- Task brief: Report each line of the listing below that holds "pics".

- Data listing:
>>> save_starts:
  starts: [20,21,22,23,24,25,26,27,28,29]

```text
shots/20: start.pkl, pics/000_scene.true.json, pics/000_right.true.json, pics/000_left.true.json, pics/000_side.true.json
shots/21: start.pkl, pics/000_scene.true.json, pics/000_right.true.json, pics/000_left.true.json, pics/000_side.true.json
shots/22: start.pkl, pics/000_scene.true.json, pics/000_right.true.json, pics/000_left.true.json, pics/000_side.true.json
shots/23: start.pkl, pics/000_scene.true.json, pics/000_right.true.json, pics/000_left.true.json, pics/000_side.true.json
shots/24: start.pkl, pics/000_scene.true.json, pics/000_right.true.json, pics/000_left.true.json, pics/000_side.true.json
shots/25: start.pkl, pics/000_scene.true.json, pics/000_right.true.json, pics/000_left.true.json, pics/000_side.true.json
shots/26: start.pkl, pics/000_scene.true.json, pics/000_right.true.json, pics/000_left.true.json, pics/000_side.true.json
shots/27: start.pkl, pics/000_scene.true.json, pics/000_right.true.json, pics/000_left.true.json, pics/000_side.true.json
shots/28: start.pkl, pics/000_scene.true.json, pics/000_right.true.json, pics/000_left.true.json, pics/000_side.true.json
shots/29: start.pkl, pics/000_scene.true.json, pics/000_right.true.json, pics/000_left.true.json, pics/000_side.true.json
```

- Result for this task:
shots/20: start.pkl, pics/000_scene.true.json, pics/000_right.true.json, pics/000_left.true.json, pics/000_side.true.json
shots/21: start.pkl, pics/000_scene.true.json, pics/000_right.true.json, pics/000_left.true.json, pics/000_side.true.json
shots/22: start.pkl, pics/000_scene.true.json, pics/000_right.true.json, pics/000_left.true.json, pics/000_side.true.json
shots/23: start.pkl, pics/000_scene.true.json, pics/000_right.true.json, pics/000_left.true.json, pics/000_side.true.json
shots/24: start.pkl, pics/000_scene.true.json, pics/000_right.true.json, pics/000_left.true.json, pics/000_side.true.json
shots/25: start.pkl, pics/000_scene.true.json, pics/000_right.true.json, pics/000_left.true.json, pics/000_side.true.json
shots/26: start.pkl, pics/000_scene.true.json, pics/000_right.true.json, pics/000_left.true.json, pics/000_side.true.json
shots/27: start.pkl, pics/000_scene.true.json, pics/000_right.true.json, pics/000_left.true.json, pics/000_side.true.json
shots/28: start.pkl, pics/000_scene.true.json, pics/000_right.true.json, pics/000_left.true.json, pics/000_side.true.json
shots/29: start.pkl, pics/000_scene.true.json, pics/000_right.true.json, pics/000_left.true.json, pics/000_side.true.json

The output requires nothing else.